No retry may convert an out-of-scope action into an in-scope action unless valid authority and explicit boundary conditions independently change.
Scope is not independent from authority.
Even an explicitly declared body path remains non-executable when:
- authority is missing
- authority is malformed
- authority is revoked
- authority is expired
- requested consequence exceeds granted scope
- custody does not match
- trust intake fails
Declared repository scope sets the outer boundary. Valid authority determines whether any specific execution may happen inside it.

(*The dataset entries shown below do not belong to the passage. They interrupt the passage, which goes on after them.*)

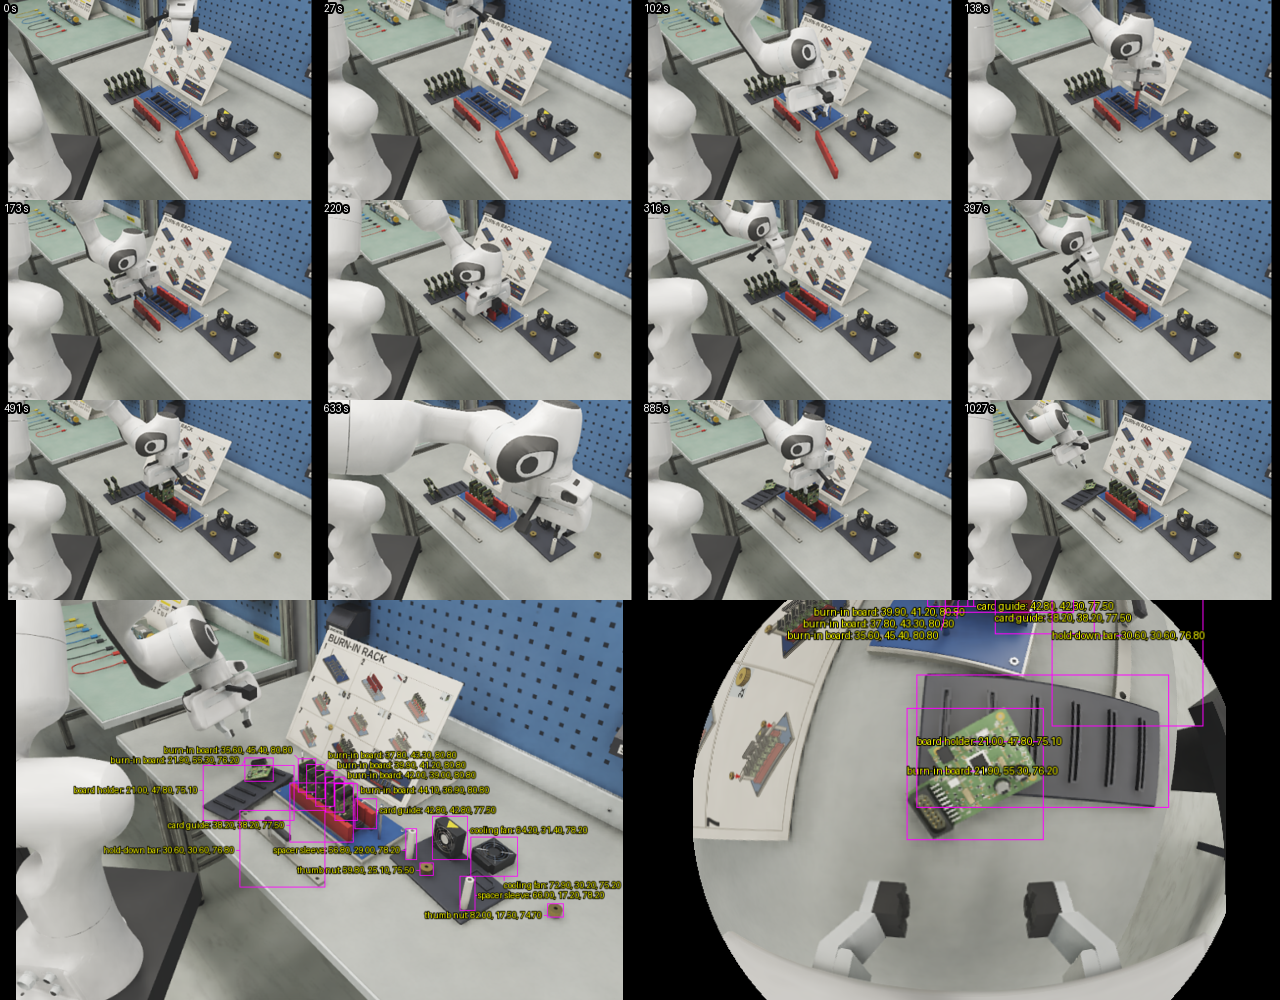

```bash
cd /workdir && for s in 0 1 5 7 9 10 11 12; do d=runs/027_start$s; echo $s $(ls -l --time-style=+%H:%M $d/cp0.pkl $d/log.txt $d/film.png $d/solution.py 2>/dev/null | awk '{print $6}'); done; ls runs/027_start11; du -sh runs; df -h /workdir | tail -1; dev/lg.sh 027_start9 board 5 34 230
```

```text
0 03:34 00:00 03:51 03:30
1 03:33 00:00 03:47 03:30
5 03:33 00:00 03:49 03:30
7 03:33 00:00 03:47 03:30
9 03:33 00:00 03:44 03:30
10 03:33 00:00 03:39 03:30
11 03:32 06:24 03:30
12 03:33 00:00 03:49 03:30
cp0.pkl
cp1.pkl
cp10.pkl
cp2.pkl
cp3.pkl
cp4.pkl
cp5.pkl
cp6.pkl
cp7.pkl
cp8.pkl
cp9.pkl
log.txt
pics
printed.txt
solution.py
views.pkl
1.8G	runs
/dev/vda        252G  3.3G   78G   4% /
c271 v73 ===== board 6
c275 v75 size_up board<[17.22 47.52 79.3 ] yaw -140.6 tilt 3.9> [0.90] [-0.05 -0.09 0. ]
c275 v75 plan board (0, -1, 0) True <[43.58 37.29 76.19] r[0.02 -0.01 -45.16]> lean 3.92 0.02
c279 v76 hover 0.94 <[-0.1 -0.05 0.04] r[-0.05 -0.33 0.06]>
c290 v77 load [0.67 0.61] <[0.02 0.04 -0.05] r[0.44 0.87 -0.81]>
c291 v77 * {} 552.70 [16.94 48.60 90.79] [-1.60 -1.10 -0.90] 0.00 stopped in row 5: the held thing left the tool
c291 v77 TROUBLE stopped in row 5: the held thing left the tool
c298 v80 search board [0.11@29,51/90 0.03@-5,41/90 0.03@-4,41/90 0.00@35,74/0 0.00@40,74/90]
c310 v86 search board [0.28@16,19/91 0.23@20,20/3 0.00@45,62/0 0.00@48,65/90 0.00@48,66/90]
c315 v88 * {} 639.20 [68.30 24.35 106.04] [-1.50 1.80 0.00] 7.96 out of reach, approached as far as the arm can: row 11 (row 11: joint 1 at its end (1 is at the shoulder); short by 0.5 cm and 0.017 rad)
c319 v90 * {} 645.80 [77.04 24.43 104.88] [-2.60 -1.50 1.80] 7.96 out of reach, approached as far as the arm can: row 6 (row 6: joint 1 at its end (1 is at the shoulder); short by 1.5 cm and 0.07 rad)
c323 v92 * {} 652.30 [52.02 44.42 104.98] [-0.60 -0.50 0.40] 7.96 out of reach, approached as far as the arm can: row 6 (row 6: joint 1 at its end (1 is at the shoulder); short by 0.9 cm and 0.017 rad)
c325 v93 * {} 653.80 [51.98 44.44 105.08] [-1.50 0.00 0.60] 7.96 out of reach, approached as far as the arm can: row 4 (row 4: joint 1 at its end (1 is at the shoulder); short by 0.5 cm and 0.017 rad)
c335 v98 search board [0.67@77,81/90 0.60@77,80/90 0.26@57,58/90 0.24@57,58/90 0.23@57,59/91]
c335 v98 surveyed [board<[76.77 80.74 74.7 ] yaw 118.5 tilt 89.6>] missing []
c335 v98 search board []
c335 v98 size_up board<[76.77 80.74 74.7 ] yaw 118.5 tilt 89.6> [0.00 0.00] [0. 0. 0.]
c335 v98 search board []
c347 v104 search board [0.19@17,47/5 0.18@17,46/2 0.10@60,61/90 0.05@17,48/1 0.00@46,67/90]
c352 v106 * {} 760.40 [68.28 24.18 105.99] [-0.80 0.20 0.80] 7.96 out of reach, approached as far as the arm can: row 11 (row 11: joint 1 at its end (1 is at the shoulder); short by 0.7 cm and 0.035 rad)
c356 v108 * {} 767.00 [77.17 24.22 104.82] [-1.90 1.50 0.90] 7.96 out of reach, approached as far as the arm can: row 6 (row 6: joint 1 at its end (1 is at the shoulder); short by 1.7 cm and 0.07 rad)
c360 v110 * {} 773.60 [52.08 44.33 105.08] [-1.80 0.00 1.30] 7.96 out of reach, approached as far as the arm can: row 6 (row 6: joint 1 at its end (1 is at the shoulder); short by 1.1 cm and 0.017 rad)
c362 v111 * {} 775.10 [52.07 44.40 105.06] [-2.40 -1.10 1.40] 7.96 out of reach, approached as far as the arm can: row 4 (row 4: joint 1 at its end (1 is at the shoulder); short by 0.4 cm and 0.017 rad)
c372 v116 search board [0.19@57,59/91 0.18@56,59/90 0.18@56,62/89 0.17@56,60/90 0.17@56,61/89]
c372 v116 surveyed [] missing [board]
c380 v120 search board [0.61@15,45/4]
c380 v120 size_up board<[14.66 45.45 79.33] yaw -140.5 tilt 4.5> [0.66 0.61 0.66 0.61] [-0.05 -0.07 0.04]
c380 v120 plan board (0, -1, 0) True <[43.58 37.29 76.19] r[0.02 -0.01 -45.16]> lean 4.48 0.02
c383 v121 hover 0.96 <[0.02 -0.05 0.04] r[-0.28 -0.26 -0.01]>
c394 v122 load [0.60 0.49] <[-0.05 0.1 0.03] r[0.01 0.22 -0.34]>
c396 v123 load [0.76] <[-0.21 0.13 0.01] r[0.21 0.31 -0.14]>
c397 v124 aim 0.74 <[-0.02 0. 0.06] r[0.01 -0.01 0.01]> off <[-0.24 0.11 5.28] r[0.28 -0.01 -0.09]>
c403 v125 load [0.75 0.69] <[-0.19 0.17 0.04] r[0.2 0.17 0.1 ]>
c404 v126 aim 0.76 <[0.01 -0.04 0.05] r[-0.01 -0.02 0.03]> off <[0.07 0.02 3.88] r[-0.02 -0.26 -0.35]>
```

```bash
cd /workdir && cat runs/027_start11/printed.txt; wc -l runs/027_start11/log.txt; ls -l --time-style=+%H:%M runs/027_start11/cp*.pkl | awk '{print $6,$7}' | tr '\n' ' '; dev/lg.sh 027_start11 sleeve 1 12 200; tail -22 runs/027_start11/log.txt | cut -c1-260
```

The repository declaration recorded in:
.verifrax/tags/v0.1.7.txt
is a release-boundary surface only.
It records canonical repository state, but it does not itself grant execution scope, widen body permissions, or activate operational consequence.
Scope legitimacy must be established separately through explicit published doctrine plus valid external authority.
If an action is not explicitly inside published body, authority, time, custody, and consequence boundaries together, CORPIFORM must treat it as out of scope.
There are no implicit scope exceptions.
This file defines the canonical published scope posture of CORPIFORM.
If this file is missing, altered, or ambiguous,
CORPIFORM MUST REFUSE ALL EXECUTION AND BE TREATED AS NON-LEGIBLE FOR SCOPE-GOVERNED CONSEQUENCE.